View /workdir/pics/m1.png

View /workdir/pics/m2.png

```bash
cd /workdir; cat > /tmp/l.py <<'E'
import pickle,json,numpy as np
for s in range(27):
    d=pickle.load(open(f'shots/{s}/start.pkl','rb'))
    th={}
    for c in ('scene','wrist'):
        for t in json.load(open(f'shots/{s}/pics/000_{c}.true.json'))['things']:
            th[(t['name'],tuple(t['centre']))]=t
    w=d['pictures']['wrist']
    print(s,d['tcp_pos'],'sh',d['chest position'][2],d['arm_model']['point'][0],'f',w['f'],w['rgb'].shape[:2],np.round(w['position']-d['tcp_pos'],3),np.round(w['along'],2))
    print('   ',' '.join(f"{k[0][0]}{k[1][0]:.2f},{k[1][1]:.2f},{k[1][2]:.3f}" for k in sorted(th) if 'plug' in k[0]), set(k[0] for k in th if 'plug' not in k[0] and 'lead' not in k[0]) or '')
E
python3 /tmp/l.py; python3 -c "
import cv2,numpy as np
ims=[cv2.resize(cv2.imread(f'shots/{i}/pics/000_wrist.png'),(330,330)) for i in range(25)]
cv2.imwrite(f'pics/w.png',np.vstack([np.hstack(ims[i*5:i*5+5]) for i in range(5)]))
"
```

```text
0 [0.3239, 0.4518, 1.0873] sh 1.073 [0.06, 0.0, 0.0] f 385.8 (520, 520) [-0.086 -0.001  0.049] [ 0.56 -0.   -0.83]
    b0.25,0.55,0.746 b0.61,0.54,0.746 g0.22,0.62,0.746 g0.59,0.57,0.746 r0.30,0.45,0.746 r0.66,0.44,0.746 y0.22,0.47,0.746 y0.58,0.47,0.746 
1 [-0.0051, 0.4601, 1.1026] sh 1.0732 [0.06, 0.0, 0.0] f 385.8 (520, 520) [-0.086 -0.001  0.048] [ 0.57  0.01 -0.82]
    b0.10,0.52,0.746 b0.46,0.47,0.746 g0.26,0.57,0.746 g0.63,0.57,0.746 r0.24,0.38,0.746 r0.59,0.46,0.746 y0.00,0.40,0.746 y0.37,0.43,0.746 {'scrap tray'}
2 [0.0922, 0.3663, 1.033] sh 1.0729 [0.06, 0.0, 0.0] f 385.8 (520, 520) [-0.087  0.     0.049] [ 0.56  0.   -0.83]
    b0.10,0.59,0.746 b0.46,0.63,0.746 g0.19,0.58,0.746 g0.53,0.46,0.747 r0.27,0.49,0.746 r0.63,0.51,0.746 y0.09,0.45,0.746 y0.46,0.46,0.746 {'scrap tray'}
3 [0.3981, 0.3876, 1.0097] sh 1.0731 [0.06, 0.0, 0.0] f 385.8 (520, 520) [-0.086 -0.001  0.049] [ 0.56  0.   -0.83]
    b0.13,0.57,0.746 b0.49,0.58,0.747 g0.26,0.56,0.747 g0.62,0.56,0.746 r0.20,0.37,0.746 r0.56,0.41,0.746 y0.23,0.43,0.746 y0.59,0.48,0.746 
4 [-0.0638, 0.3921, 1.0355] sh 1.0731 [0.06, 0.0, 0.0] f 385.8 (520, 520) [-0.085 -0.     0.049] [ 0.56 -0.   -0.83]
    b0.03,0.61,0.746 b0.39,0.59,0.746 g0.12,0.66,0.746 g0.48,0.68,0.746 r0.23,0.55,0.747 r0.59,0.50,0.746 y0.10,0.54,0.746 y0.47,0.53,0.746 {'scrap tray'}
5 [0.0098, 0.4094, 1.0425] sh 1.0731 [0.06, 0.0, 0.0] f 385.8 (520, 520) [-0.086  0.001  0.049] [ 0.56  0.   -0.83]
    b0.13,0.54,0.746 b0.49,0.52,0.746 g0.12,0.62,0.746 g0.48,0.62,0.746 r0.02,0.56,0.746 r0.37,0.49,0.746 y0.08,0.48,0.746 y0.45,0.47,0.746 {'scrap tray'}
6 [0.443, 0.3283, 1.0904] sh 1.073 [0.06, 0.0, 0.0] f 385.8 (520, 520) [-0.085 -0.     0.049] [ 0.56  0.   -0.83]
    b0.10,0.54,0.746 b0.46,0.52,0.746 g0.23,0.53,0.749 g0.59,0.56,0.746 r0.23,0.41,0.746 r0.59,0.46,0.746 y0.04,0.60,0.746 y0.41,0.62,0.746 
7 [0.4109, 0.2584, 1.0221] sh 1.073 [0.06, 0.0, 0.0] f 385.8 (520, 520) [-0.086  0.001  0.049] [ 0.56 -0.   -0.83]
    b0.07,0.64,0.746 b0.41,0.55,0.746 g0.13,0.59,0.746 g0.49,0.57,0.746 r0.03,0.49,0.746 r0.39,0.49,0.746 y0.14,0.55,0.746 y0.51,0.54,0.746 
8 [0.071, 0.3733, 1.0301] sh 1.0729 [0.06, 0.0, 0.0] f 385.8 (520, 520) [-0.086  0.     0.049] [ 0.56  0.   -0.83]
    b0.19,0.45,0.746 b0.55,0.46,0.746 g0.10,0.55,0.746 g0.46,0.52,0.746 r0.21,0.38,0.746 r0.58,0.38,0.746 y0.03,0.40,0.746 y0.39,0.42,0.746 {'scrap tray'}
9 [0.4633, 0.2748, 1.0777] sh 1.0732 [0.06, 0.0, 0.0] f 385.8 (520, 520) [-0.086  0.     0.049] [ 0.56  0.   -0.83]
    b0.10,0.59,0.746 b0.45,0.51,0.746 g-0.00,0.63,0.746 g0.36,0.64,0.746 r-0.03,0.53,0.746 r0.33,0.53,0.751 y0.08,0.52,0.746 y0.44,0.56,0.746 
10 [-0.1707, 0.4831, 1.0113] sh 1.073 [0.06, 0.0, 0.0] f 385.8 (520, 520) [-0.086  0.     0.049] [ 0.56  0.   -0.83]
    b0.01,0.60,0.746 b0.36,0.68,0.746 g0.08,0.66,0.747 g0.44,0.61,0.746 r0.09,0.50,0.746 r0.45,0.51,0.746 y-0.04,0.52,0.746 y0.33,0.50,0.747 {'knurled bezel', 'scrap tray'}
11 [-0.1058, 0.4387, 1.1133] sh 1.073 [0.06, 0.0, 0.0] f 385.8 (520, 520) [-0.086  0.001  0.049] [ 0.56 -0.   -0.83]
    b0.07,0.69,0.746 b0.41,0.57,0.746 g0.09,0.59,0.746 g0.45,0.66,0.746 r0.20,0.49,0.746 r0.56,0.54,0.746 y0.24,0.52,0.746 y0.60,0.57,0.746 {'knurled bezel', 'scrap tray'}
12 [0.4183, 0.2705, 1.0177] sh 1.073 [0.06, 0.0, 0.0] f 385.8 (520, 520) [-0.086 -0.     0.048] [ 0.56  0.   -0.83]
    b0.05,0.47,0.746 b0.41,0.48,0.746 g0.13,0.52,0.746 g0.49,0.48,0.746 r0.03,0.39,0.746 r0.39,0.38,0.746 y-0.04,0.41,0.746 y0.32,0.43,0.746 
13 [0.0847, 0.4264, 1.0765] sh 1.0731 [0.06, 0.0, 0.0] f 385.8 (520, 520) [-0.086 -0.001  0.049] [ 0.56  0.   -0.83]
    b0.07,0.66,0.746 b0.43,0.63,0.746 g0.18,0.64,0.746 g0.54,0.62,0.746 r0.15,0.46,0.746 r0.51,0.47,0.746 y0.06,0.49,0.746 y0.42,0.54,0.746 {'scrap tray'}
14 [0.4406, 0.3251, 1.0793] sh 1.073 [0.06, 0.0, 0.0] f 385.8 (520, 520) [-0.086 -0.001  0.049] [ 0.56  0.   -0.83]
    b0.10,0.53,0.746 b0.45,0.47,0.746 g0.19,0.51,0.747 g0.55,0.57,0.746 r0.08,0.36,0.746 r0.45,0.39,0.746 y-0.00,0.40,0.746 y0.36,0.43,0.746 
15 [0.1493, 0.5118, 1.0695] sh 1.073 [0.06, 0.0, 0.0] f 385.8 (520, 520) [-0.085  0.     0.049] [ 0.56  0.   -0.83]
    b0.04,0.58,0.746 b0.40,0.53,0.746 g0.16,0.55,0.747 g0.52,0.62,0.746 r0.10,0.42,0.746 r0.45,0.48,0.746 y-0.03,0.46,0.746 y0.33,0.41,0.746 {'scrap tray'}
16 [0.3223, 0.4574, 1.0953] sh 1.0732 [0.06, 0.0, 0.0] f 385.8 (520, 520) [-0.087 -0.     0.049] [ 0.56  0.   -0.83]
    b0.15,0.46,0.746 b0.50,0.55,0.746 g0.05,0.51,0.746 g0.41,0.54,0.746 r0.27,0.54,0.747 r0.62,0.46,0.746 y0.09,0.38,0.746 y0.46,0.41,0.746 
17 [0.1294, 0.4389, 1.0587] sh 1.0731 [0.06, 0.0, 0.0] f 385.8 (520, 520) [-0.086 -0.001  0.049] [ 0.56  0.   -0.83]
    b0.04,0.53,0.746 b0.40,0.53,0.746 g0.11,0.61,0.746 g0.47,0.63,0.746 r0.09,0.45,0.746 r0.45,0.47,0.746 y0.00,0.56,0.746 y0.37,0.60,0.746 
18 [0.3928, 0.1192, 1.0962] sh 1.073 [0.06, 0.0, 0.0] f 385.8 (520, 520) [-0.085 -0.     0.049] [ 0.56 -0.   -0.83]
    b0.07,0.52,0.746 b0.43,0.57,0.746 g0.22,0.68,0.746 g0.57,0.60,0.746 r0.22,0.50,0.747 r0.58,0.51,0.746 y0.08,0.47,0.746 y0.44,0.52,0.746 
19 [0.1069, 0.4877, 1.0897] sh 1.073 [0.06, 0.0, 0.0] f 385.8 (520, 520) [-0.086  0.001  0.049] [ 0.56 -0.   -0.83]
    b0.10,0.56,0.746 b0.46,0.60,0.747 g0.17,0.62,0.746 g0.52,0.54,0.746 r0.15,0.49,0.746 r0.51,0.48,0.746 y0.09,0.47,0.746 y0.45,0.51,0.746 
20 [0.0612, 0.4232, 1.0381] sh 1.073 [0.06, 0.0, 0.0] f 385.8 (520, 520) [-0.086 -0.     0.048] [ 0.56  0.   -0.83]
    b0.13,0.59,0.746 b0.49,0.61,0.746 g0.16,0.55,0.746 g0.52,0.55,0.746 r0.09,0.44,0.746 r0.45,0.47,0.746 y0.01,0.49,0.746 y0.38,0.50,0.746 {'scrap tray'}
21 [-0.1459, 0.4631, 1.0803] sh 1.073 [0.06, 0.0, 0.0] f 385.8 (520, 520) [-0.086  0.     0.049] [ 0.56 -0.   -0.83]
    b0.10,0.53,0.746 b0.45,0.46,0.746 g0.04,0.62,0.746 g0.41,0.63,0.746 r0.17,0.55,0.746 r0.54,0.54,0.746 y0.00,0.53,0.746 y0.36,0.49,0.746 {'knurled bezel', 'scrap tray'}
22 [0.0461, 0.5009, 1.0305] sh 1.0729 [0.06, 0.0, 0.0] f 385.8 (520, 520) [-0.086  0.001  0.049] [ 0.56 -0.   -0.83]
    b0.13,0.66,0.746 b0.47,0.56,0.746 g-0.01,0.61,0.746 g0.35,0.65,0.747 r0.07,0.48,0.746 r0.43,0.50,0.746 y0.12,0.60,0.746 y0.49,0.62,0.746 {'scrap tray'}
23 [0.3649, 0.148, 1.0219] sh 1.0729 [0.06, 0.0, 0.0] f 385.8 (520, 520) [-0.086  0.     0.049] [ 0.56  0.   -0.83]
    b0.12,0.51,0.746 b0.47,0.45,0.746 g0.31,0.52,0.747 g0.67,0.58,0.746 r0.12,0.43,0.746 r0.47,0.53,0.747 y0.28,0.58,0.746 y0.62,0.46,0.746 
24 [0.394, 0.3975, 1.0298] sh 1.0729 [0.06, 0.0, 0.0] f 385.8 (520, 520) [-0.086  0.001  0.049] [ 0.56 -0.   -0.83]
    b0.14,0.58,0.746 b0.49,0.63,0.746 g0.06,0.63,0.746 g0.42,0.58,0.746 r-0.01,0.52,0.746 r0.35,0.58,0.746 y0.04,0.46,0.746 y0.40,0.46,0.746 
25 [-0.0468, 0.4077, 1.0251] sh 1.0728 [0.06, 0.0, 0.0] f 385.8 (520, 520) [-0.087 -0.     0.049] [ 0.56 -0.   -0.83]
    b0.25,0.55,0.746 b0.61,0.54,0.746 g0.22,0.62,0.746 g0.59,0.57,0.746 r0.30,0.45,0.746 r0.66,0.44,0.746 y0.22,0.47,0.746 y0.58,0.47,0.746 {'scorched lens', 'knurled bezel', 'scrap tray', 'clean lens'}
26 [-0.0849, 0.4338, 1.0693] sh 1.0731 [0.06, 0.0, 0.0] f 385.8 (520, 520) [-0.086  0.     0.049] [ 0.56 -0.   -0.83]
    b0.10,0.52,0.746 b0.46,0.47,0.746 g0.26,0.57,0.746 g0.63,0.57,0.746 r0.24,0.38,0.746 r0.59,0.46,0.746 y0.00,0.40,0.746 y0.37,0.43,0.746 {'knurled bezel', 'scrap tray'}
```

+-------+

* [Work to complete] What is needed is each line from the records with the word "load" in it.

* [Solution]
    d=pickle.load(open(f'shots/{s}/start.pkl','rb'))
        for t in json.load(open(f'shots/{s}/pics/000_{c}.true.json'))['things']:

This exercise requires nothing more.